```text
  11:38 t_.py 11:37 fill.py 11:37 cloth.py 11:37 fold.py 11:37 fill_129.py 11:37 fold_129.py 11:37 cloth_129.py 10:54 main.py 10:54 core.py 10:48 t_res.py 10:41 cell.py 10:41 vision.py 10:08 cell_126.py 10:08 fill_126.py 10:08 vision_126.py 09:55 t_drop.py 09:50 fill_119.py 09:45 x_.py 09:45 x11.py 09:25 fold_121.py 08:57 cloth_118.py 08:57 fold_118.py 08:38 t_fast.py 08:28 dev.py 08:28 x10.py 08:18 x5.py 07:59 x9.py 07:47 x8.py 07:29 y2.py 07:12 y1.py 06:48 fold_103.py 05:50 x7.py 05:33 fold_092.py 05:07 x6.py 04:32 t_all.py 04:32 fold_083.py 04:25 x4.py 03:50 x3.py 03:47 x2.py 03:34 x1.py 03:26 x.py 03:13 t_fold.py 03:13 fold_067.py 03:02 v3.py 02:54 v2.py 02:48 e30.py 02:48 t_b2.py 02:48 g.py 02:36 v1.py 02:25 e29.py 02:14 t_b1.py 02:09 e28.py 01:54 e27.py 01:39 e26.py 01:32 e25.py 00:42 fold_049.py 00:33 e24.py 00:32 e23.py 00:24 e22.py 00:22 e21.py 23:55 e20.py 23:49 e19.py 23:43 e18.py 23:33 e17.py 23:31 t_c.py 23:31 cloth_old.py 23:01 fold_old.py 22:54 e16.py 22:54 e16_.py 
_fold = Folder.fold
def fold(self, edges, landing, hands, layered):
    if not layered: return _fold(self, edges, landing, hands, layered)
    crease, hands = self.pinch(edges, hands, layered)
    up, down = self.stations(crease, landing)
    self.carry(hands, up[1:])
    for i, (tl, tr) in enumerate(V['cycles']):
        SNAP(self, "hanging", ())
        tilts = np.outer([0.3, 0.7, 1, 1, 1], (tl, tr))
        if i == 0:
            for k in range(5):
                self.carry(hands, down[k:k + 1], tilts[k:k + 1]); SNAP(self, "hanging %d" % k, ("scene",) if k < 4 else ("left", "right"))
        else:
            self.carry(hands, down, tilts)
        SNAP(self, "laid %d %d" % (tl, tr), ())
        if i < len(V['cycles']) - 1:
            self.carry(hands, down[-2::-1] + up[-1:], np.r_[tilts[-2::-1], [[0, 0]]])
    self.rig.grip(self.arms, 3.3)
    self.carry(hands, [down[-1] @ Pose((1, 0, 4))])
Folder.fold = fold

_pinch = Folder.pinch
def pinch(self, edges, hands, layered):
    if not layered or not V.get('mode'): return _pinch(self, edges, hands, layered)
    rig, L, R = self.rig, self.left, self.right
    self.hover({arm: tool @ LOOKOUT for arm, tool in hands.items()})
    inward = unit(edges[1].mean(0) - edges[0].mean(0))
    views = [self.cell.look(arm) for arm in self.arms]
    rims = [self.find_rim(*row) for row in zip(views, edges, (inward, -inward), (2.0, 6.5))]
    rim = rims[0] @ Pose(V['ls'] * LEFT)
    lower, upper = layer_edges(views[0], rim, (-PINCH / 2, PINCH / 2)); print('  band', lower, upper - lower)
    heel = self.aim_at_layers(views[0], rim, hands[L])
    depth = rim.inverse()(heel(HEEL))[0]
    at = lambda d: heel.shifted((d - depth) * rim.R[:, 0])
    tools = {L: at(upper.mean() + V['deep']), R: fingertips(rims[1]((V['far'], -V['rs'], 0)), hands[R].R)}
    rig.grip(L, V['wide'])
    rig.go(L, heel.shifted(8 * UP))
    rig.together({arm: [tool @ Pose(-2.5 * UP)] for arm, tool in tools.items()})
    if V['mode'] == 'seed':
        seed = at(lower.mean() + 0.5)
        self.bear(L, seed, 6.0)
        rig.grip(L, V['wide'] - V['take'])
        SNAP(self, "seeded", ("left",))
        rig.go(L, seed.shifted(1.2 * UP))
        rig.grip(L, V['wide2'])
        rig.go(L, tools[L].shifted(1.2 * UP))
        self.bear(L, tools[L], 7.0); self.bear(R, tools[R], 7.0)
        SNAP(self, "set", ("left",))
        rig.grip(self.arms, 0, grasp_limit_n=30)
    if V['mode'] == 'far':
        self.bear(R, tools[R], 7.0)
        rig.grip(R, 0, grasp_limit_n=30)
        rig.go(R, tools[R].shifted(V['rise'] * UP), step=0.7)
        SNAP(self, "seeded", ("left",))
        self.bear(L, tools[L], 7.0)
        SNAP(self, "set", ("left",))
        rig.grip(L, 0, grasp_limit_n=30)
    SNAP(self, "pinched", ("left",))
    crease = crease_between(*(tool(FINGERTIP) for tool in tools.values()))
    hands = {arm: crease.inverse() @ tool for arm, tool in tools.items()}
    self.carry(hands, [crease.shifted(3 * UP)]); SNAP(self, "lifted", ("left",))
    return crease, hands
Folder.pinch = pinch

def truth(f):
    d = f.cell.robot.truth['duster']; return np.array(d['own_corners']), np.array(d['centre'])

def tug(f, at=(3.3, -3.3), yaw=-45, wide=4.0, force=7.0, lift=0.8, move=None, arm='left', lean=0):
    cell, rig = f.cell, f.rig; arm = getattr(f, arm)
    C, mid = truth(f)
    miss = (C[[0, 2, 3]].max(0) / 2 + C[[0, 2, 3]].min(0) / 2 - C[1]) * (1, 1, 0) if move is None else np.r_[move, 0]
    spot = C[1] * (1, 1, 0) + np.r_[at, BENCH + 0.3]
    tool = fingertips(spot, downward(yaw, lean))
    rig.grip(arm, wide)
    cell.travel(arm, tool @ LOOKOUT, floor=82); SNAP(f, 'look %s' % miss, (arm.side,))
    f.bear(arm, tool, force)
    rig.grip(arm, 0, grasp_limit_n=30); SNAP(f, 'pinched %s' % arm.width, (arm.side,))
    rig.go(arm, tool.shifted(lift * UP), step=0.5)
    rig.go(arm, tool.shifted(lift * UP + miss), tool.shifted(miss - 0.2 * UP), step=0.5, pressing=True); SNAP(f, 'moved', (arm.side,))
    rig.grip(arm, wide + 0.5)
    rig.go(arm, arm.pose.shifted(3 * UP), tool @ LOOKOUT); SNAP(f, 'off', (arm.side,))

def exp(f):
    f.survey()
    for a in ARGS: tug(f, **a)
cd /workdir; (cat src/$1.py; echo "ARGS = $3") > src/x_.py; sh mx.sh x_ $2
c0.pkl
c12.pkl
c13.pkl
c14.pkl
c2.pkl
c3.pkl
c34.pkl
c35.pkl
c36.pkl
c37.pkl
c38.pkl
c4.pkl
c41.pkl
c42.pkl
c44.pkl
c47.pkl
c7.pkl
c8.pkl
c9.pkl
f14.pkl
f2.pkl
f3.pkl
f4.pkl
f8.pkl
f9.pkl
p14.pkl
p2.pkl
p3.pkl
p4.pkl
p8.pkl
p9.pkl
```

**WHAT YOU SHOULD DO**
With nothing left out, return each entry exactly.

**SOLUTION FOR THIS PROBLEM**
```text
  11:38 t_.py 11:37 fill.py 11:37 cloth.py 11:37 fold.py 11:37 fill_129.py 11:37 fold_129.py 11:37 cloth_129.py 10:54 main.py 10:54 core.py 10:48 t_res.py 10:41 cell.py 10:41 vision.py 10:08 cell_126.py 10:08 fill_126.py 10:08 vision_126.py 09:55 t_drop.py 09:50 fill_119.py 09:45 x_.py 09:45 x11.py 09:25 fold_121.py 08:57 cloth_118.py 08:57 fold_118.py 08:38 t_fast.py 08:28 dev.py 08:28 x10.py 08:18 x5.py 07:59 x9.py 07:47 x8.py 07:29 y2.py 07:12 y1.py 06:48 fold_103.py 05:50 x7.py 05:33 fold_092.py 05:07 x6.py 04:32 t_all.py 04:32 fold_083.py 04:25 x4.py 03:50 x3.py 03:47 x2.py 03:34 x1.py 03:26 x.py 03:13 t_fold.py 03:13 fold_067.py 03:02 v3.py 02:54 v2.py 02:48 e30.py 02:48 t_b2.py 02:48 g.py 02:36 v1.py 02:25 e29.py 02:14 t_b1.py 02:09 e28.py 01:54 e27.py 01:39 e26.py 01:32 e25.py 00:42 fold_049.py 00:33 e24.py 00:32 e23.py 00:24 e22.py 00:22 e21.py 23:55 e20.py 23:49 e19.py 23:43 e18.py 23:33 e17.py 23:31 t_c.py 23:31 cloth_old.py 23:01 fold_old.py 22:54 e16.py 22:54 e16_.py 
_fold = Folder.fold
def fold(self, edges, landing, hands, layered):
    if not layered: return _fold(self, edges, landing, hands, layered)
    crease, hands = self.pinch(edges, hands, layered)
    up, down = self.stations(crease, landing)
    self.carry(hands, up[1:])
    for i, (tl, tr) in enumerate(V['cycles']):
        SNAP(self, "hanging", ())
        tilts = np.outer([0.3, 0.7, 1, 1, 1], (tl, tr))
        if i == 0:
            for k in range(5):
                self.carry(hands, down[k:k + 1], tilts[k:k + 1]); SNAP(self, "hanging %d" % k, ("scene",) if k < 4 else ("left", "right"))
        else:
            self.carry(hands, down, tilts)
        SNAP(self, "laid %d %d" % (tl, tr), ())
        if i < len(V['cycles']) - 1:
            self.carry(hands, down[-2::-1] + up[-1:], np.r_[tilts[-2::-1], [[0, 0]]])
    self.rig.grip(self.arms, 3.3)
    self.carry(hands, [down[-1] @ Pose((1, 0, 4))])
Folder.fold = fold

_pinch = Folder.pinch
def pinch(self, edges, hands, layered):
    if not layered or not V.get('mode'): return _pinch(self, edges, hands, layered)
    rig, L, R = self.rig, self.left, self.right
    self.hover({arm: tool @ LOOKOUT for arm, tool in hands.items()})
    inward = unit(edges[1].mean(0) - edges[0].mean(0))
    views = [self.cell.look(arm) for arm in self.arms]
    rims = [self.find_rim(*row) for row in zip(views, edges, (inward, -inward), (2.0, 6.5))]
    rim = rims[0] @ Pose(V['ls'] * LEFT)
    lower, upper = layer_edges(views[0], rim, (-PINCH / 2, PINCH / 2)); print('  band', lower, upper - lower)
    heel = self.aim_at_layers(views[0], rim, hands[L])
    depth = rim.inverse()(heel(HEEL))[0]
    at = lambda d: heel.shifted((d - depth) * rim.R[:, 0])
    tools = {L: at(upper.mean() + V['deep']), R: fingertips(rims[1]((V['far'], -V['rs'], 0)), hands[R].R)}
    rig.grip(L, V['wide'])
    rig.go(L, heel.shifted(8 * UP))
    rig.together({arm: [tool @ Pose(-2.5 * UP)] for arm, tool in tools.items()})
    if V['mode'] == 'seed':
        seed = at(lower.mean() + 0.5)
        self.bear(L, seed, 6.0)
        rig.grip(L, V['wide'] - V['take'])
        SNAP(self, "seeded", ("left",))
        rig.go(L, seed.shifted(1.2 * UP))
        rig.grip(L, V['wide2'])
        rig.go(L, tools[L].shifted(1.2 * UP))
        self.bear(L, tools[L], 7.0); self.bear(R, tools[R], 7.0)
        SNAP(self, "set", ("left",))
        rig.grip(self.arms, 0, grasp_limit_n=30)
    if V['mode'] == 'far':
        self.bear(R, tools[R], 7.0)
        rig.grip(R, 0, grasp_limit_n=30)
        rig.go(R, tools[R].shifted(V['rise'] * UP), step=0.7)
        SNAP(self, "seeded", ("left",))
        self.bear(L, tools[L], 7.0)
        SNAP(self, "set", ("left",))
        rig.grip(L, 0, grasp_limit_n=30)
    SNAP(self, "pinched", ("left",))
    crease = crease_between(*(tool(FINGERTIP) for tool in tools.values()))
    hands = {arm: crease.inverse() @ tool for arm, tool in tools.items()}
    self.carry(hands, [crease.shifted(3 * UP)]); SNAP(self, "lifted", ("left",))
    return crease, hands
Folder.pinch = pinch

def truth(f):
    d = f.cell.robot.truth['duster']; return np.array(d['own_corners']), np.array(d['centre'])

def tug(f, at=(3.3, -3.3), yaw=-45, wide=4.0, force=7.0, lift=0.8, move=None, arm='left', lean=0):
    cell, rig = f.cell, f.rig; arm = getattr(f, arm)
    C, mid = truth(f)
    miss = (C[[0, 2, 3]].max(0) / 2 + C[[0, 2, 3]].min(0) / 2 - C[1]) * (1, 1, 0) if move is None else np.r_[move, 0]
    spot = C[1] * (1, 1, 0) + np.r_[at, BENCH + 0.3]
    tool = fingertips(spot, downward(yaw, lean))
    rig.grip(arm, wide)
    cell.travel(arm, tool @ LOOKOUT, floor=82); SNAP(f, 'look %s' % miss, (arm.side,))
    f.bear(arm, tool, force)
    rig.grip(arm, 0, grasp_limit_n=30); SNAP(f, 'pinched %s' % arm.width, (arm.side,))
    rig.go(arm, tool.shifted(lift * UP), step=0.5)
    rig.go(arm, tool.shifted(lift * UP + miss), tool.shifted(miss - 0.2 * UP), step=0.5, pressing=True); SNAP(f, 'moved', (arm.side,))
    rig.grip(arm, wide + 0.5)
    rig.go(arm, arm.pose.shifted(3 * UP), tool @ LOOKOUT); SNAP(f, 'off', (arm.side,))

def exp(f):
    f.survey()
    for a in ARGS: tug(f, **a)
cd /workdir; (cat src/$1.py; echo "ARGS = $3") > src/x_.py; sh mx.sh x_ $2
c0.pkl
c12.pkl
c13.pkl
c14.pkl
c2.pkl
c3.pkl
c34.pkl
c35.pkl
c36.pkl
c37.pkl
c38.pkl
c4.pkl
c41.pkl
c42.pkl
c44.pkl
c47.pkl
c7.pkl
c8.pkl
c9.pkl
f14.pkl
f2.pkl
f3.pkl
f4.pkl
f8.pkl
f9.pkl
p14.pkl
p2.pkl
p3.pkl
p4.pkl
p8.pkl
p9.pkl
```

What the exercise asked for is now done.